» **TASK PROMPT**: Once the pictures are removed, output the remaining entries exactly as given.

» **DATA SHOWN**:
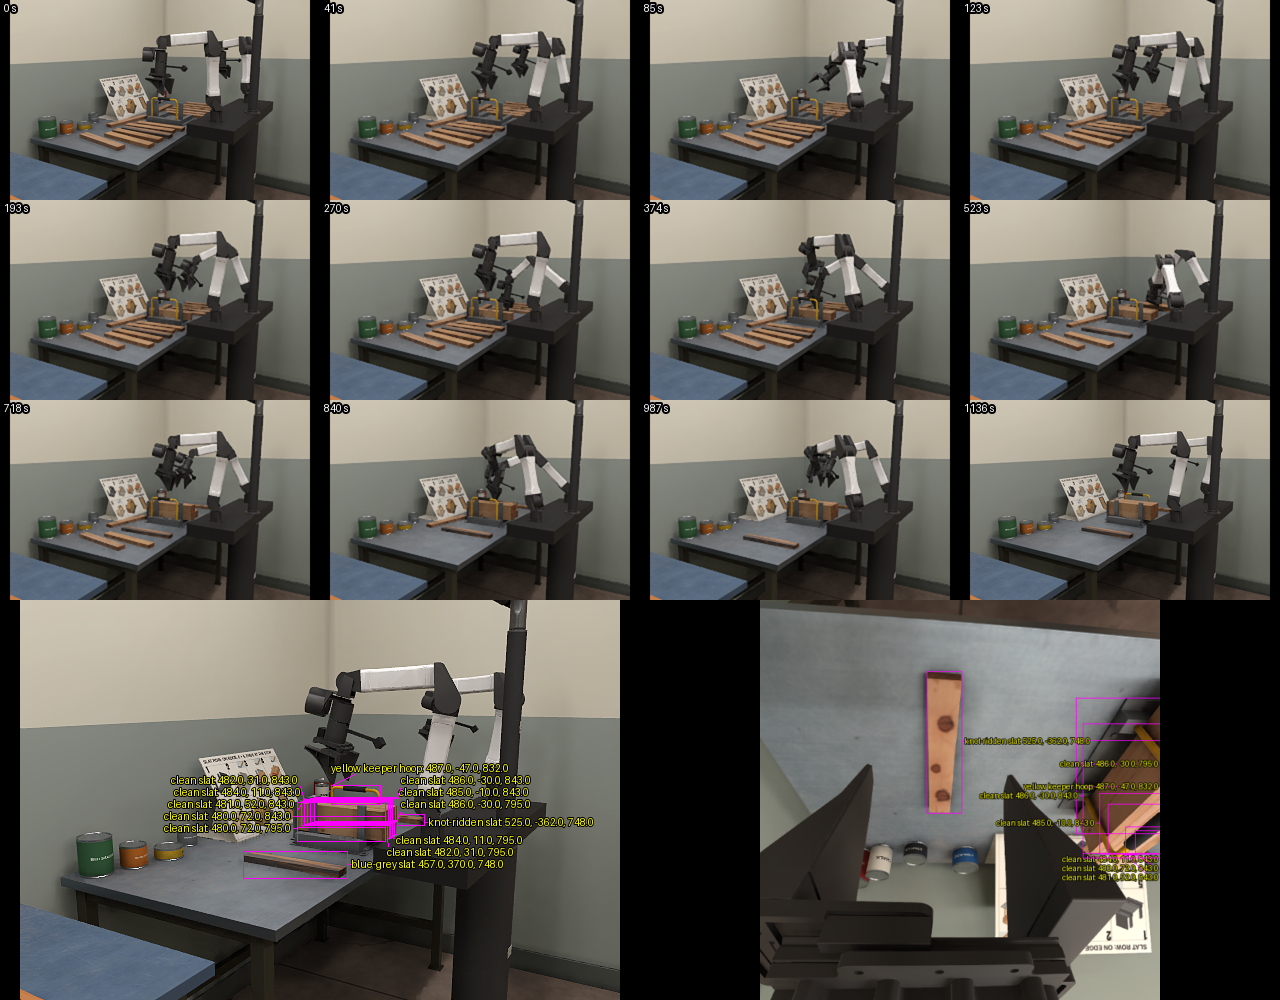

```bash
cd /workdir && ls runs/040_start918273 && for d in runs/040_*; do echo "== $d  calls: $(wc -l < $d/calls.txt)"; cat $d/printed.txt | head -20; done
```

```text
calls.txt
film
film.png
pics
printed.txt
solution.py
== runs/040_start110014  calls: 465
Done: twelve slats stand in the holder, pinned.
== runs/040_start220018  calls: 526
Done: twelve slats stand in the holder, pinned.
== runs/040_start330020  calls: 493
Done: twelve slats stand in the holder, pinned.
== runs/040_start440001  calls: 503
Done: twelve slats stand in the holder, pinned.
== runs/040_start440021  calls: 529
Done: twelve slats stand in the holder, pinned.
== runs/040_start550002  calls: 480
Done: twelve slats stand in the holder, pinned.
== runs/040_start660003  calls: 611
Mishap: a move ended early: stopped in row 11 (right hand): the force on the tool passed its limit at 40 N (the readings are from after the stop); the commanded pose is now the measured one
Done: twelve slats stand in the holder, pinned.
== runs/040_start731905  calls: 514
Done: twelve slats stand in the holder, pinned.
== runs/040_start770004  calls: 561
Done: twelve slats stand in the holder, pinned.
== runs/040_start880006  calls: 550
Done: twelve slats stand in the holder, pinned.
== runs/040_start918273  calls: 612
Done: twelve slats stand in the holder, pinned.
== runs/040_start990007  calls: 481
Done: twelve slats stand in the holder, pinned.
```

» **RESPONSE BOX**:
```bash
cd /workdir && ls runs/040_start918273 && for d in runs/040_*; do echo "== $d  calls: $(wc -l < $d/calls.txt)"; cat $d/printed.txt | head -20; done
```

```text
calls.txt
film
film.png
pics
printed.txt
solution.py
== runs/040_start110014  calls: 465
Done: twelve slats stand in the holder, pinned.
== runs/040_start220018  calls: 526
Done: twelve slats stand in the holder, pinned.
== runs/040_start330020  calls: 493
Done: twelve slats stand in the holder, pinned.
== runs/040_start440001  calls: 503
Done: twelve slats stand in the holder, pinned.
== runs/040_start440021  calls: 529
Done: twelve slats stand in the holder, pinned.
== runs/040_start550002  calls: 480
Done: twelve slats stand in the holder, pinned.
== runs/040_start660003  calls: 611
Mishap: a move ended early: stopped in row 11 (right hand): the force on the tool passed its limit at 40 N (the readings are from after the stop); the commanded pose is now the measured one
Done: twelve slats stand in the holder, pinned.
== runs/040_start731905  calls: 514
Done: twelve slats stand in the holder, pinned.
== runs/040_start770004  calls: 561
Done: twelve slats stand in the holder, pinned.
== runs/040_start880006  calls: 550
Done: twelve slats stand in the holder, pinned.
== runs/040_start918273  calls: 612
Done: twelve slats stand in the holder, pinned.
== runs/040_start990007  calls: 481
Done: twelve slats stand in the holder, pinned.
```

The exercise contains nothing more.